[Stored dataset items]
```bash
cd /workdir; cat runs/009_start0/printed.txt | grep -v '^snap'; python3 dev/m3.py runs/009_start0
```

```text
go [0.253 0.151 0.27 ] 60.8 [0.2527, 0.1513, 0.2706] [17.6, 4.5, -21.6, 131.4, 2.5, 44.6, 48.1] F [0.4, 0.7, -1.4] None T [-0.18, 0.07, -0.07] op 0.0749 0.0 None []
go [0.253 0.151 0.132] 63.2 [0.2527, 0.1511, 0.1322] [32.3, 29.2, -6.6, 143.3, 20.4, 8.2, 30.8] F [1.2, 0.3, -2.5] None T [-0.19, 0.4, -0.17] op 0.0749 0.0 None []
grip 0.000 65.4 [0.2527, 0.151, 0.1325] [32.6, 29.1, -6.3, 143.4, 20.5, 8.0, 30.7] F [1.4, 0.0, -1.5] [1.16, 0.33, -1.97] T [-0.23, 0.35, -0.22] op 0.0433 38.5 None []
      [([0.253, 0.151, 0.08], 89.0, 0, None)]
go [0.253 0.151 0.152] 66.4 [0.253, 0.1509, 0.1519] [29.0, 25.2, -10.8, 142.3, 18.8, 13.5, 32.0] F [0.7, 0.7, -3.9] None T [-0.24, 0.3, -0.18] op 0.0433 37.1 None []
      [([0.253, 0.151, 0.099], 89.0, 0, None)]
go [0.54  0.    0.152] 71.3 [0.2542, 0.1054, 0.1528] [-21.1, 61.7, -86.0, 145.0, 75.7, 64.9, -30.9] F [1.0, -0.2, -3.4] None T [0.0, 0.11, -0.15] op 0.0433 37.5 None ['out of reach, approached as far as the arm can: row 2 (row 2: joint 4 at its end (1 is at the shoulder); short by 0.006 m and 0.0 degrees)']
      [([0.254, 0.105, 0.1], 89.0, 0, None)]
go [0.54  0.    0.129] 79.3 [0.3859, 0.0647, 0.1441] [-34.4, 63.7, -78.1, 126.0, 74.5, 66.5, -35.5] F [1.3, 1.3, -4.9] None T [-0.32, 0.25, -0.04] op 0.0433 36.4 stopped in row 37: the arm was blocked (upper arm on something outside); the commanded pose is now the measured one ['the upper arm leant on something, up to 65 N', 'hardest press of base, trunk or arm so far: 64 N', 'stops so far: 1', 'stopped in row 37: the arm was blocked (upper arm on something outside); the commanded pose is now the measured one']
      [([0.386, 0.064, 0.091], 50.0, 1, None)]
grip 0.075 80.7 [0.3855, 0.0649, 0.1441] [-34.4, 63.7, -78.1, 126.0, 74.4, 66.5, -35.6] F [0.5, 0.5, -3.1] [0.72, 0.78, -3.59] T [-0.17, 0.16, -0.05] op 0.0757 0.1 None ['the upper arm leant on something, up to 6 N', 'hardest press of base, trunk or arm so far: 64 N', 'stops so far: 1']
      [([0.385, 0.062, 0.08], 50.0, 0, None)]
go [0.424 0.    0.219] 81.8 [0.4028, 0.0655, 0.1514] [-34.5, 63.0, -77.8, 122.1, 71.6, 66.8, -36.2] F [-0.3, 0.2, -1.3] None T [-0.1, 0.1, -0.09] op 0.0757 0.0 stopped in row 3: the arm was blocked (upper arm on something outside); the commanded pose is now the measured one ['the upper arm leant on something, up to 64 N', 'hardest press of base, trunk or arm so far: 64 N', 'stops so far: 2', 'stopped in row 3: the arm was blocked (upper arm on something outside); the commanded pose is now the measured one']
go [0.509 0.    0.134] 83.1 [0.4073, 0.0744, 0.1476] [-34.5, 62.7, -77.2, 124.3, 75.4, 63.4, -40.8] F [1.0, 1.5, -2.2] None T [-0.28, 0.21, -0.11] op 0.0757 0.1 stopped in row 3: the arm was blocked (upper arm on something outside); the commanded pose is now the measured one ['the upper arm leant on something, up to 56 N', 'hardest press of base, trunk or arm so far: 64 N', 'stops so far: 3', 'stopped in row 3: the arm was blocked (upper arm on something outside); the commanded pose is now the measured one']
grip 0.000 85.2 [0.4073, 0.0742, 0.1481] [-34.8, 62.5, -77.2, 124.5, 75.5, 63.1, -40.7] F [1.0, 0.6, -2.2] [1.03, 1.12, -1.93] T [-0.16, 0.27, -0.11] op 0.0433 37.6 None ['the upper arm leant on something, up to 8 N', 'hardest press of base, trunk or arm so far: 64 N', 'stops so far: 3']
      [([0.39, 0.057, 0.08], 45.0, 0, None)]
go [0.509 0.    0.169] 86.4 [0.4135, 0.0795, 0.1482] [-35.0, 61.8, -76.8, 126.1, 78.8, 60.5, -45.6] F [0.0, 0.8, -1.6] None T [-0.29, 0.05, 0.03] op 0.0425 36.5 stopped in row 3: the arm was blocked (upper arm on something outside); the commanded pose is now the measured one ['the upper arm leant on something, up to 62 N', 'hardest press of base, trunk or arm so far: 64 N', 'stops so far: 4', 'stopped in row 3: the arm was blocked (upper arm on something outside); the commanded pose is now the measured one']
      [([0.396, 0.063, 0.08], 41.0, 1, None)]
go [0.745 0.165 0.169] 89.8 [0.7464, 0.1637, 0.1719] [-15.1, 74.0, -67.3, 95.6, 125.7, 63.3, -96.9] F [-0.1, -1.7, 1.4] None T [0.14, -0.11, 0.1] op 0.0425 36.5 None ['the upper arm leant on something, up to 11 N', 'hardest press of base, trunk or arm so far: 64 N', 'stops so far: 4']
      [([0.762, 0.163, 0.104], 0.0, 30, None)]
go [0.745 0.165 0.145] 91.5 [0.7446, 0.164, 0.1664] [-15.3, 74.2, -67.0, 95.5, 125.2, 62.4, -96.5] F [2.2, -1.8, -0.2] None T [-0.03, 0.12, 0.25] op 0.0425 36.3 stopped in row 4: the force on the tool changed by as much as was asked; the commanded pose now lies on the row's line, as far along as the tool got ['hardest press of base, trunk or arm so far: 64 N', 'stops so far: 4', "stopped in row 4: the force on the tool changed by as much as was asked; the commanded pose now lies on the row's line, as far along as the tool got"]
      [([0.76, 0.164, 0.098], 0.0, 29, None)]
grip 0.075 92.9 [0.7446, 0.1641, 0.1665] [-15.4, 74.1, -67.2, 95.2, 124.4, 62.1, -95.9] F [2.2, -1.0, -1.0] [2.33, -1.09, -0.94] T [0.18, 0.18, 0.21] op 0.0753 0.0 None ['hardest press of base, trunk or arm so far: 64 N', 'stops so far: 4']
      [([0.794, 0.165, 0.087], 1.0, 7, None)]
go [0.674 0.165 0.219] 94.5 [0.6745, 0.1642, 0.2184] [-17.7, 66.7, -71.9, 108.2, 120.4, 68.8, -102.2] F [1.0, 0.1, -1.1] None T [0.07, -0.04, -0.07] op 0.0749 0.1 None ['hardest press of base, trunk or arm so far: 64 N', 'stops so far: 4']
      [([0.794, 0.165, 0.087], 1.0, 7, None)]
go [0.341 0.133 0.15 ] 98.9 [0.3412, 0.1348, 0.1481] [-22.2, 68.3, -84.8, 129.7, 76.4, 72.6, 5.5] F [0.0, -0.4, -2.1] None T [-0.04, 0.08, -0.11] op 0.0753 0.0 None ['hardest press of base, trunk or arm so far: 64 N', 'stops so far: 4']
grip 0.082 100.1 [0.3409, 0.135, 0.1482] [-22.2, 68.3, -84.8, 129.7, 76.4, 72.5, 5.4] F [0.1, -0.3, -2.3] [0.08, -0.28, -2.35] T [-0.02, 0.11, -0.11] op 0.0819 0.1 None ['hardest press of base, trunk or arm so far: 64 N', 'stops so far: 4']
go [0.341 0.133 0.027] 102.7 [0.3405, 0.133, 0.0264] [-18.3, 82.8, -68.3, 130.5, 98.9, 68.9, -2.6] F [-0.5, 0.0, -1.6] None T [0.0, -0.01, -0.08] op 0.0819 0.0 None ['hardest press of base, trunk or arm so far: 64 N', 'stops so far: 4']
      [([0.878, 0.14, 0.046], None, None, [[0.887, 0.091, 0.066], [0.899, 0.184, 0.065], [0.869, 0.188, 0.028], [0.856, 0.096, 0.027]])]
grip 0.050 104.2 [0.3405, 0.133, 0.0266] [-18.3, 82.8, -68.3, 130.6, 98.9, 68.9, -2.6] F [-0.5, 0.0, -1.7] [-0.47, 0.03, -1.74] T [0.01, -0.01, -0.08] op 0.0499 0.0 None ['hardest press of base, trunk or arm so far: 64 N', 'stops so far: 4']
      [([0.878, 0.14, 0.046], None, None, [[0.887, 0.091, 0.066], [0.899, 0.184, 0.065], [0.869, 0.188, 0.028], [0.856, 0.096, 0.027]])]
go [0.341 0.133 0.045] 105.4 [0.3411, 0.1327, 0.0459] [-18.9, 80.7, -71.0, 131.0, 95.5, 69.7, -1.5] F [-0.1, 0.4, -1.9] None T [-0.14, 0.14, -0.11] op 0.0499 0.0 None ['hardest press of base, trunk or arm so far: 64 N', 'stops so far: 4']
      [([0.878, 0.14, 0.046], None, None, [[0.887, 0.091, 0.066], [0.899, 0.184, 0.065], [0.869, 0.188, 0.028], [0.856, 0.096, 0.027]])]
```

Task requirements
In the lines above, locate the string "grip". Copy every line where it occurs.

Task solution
grip 0.000 65.4 [0.2527, 0.151, 0.1325] [32.6, 29.1, -6.3, 143.4, 20.5, 8.0, 30.7] F [1.4, 0.0, -1.5] [1.16, 0.33, -1.97] T [-0.23, 0.35, -0.22] op 0.0433 38.5 None []
grip 0.075 80.7 [0.3855, 0.0649, 0.1441] [-34.4, 63.7, -78.1, 126.0, 74.4, 66.5, -35.6] F [0.5, 0.5, -3.1] [0.72, 0.78, -3.59] T [-0.17, 0.16, -0.05] op 0.0757 0.1 None ['the upper arm leant on something, up to 6 N', 'hardest press of base, trunk or arm so far: 64 N', 'stops so far: 1']
grip 0.000 85.2 [0.4073, 0.0742, 0.1481] [-34.8, 62.5, -77.2, 124.5, 75.5, 63.1, -40.7] F [1.0, 0.6, -2.2] [1.03, 1.12, -1.93] T [-0.16, 0.27, -0.11] op 0.0433 37.6 None ['the upper arm leant on something, up to 8 N', 'hardest press of base, trunk or arm so far: 64 N', 'stops so far: 3']
grip 0.075 92.9 [0.7446, 0.1641, 0.1665] [-15.4, 74.1, -67.2, 95.2, 124.4, 62.1, -95.9] F [2.2, -1.0, -1.0] [2.33, -1.09, -0.94] T [0.18, 0.18, 0.21] op 0.0753 0.0 None ['hardest press of base, trunk or arm so far: 64 N', 'stops so far: 4']
grip 0.082 100.1 [0.3409, 0.135, 0.1482] [-22.2, 68.3, -84.8, 129.7, 76.4, 72.5, 5.4] F [0.1, -0.3, -2.3] [0.08, -0.28, -2.35] T [-0.02, 0.11, -0.11] op 0.0819 0.1 None ['hardest press of base, trunk or arm so far: 64 N', 'stops so far: 4']
grip 0.050 104.2 [0.3405, 0.133, 0.0266] [-18.3, 82.8, -68.3, 130.6, 98.9, 68.9, -2.6] F [-0.5, 0.0, -1.7] [-0.47, 0.03, -1.74] T [0.01, -0.01, -0.08] op 0.0499 0.0 None ['hardest press of base, trunk or arm so far: 64 N', 'stops so far: 4']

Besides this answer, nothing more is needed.